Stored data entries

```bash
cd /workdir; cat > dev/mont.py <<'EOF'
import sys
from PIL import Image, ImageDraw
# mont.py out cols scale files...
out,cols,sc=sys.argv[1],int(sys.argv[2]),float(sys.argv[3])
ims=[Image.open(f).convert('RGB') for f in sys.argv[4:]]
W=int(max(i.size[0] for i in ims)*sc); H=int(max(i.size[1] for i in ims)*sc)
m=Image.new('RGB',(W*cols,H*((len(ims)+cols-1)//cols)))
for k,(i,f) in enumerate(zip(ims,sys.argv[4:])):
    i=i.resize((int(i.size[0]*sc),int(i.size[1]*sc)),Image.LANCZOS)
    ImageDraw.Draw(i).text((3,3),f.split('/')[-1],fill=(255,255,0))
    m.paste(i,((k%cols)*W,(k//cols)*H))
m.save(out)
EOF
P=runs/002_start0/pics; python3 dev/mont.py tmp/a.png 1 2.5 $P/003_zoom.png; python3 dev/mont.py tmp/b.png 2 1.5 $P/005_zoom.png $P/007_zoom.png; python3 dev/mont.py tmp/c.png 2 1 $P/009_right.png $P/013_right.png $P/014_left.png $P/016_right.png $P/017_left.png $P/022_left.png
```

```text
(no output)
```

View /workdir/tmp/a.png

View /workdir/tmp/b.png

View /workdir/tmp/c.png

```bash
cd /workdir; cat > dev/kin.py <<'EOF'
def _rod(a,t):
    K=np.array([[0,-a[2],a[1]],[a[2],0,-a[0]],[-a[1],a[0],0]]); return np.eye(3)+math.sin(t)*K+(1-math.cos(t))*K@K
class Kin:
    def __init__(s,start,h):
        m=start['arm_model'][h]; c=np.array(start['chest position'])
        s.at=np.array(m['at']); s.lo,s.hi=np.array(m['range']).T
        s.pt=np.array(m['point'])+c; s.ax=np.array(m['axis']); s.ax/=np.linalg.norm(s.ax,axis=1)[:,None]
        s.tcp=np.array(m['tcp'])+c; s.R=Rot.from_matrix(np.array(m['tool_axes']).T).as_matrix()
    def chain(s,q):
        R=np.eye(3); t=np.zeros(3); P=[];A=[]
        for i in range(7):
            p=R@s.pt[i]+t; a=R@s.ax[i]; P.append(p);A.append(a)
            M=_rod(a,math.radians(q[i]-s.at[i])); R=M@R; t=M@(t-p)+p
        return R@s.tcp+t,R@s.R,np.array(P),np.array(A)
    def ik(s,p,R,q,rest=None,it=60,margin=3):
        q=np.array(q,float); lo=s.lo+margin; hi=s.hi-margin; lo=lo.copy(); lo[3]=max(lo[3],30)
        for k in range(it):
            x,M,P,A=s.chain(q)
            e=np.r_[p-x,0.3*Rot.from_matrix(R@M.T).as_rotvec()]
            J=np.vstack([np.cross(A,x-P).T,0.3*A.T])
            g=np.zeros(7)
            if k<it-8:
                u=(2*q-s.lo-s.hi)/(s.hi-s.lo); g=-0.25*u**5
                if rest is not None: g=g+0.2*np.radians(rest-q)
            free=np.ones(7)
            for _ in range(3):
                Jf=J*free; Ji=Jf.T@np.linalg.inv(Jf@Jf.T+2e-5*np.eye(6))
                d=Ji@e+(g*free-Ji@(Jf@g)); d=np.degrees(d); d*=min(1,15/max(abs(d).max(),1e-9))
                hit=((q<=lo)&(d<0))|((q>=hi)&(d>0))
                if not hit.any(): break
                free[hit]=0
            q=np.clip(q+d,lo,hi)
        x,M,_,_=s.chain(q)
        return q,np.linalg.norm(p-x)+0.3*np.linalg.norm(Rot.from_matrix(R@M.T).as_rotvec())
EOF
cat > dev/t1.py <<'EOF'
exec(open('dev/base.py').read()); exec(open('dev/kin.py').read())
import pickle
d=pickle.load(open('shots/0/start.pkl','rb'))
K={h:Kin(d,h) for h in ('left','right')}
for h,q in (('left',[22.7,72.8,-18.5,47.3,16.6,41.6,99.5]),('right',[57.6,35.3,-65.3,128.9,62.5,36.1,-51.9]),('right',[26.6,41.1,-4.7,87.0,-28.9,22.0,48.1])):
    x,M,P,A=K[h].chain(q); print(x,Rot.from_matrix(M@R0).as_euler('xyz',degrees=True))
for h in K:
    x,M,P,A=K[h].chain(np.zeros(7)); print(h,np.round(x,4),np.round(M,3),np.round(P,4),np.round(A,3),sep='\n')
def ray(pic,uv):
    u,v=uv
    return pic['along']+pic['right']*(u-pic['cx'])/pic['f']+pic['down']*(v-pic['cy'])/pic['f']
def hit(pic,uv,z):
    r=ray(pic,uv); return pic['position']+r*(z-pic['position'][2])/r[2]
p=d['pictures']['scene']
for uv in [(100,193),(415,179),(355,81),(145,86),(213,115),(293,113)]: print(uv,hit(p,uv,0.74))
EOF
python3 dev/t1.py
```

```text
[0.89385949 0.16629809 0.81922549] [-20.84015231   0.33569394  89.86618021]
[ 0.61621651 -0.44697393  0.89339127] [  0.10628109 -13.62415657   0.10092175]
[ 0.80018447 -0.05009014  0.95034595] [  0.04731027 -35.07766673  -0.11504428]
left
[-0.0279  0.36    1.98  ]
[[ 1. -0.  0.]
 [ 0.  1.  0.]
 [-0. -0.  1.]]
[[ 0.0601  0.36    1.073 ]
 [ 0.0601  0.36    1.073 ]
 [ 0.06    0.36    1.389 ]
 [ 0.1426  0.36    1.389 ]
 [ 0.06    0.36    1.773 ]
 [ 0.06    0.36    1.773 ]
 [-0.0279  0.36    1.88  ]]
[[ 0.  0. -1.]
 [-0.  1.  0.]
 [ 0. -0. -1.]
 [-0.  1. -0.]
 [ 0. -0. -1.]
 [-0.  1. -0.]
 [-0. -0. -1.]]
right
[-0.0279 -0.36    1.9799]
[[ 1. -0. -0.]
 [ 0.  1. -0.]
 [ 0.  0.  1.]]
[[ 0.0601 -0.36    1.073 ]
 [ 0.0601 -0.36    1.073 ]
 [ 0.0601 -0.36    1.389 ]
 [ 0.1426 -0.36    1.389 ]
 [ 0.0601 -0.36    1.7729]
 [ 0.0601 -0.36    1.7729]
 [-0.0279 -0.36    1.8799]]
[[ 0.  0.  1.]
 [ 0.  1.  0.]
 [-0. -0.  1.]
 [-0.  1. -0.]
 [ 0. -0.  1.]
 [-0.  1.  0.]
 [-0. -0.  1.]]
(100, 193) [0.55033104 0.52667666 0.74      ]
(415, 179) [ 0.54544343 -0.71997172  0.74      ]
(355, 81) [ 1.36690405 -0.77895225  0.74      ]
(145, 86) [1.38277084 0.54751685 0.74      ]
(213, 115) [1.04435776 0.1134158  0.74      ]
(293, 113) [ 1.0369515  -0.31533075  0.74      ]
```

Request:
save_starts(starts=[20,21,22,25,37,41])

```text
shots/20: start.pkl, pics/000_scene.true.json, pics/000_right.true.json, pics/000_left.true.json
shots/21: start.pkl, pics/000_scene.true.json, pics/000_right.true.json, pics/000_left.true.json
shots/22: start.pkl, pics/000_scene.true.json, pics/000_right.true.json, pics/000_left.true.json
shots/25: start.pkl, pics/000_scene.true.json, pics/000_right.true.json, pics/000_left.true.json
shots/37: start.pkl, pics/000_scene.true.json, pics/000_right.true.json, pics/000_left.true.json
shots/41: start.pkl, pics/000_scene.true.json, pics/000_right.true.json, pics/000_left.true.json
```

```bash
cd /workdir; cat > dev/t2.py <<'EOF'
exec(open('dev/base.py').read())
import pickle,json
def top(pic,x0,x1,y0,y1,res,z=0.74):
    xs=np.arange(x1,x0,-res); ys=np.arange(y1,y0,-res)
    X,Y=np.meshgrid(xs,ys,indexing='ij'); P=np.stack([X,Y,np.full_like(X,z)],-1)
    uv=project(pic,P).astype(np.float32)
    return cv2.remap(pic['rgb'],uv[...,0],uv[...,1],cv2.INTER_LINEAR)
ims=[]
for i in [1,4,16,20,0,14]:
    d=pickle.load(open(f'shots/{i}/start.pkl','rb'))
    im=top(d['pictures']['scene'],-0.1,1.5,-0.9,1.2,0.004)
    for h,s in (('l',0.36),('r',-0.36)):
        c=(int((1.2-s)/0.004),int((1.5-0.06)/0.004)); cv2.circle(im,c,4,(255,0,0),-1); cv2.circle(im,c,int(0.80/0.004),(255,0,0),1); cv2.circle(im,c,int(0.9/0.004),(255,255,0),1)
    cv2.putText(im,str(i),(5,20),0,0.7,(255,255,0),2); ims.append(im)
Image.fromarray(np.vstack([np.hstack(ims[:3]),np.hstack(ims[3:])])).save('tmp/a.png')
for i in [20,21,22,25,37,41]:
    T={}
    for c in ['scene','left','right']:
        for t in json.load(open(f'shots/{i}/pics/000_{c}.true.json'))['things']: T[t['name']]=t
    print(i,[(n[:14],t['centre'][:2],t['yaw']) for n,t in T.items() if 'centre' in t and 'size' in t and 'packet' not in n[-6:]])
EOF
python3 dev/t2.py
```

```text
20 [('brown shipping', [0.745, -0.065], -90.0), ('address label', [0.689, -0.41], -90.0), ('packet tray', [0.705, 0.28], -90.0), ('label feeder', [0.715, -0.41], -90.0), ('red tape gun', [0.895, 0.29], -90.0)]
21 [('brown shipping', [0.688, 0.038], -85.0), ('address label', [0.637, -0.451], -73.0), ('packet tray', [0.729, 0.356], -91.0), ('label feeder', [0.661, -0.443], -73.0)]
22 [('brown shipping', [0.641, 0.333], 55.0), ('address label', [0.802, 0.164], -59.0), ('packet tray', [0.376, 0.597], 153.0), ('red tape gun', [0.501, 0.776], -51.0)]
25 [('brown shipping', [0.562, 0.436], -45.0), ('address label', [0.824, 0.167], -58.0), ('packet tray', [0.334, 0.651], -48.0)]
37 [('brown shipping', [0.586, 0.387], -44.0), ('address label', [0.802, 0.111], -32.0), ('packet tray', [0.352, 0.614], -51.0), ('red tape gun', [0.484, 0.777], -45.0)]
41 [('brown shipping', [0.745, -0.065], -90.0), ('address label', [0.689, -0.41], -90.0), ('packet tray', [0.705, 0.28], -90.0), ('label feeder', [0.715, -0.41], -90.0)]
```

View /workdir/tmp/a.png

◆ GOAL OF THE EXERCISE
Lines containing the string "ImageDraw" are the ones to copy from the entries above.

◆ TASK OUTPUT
from PIL import Image, ImageDraw
    ImageDraw.Draw(i).text((3,3),f.split('/')[-1],fill=(255,255,0))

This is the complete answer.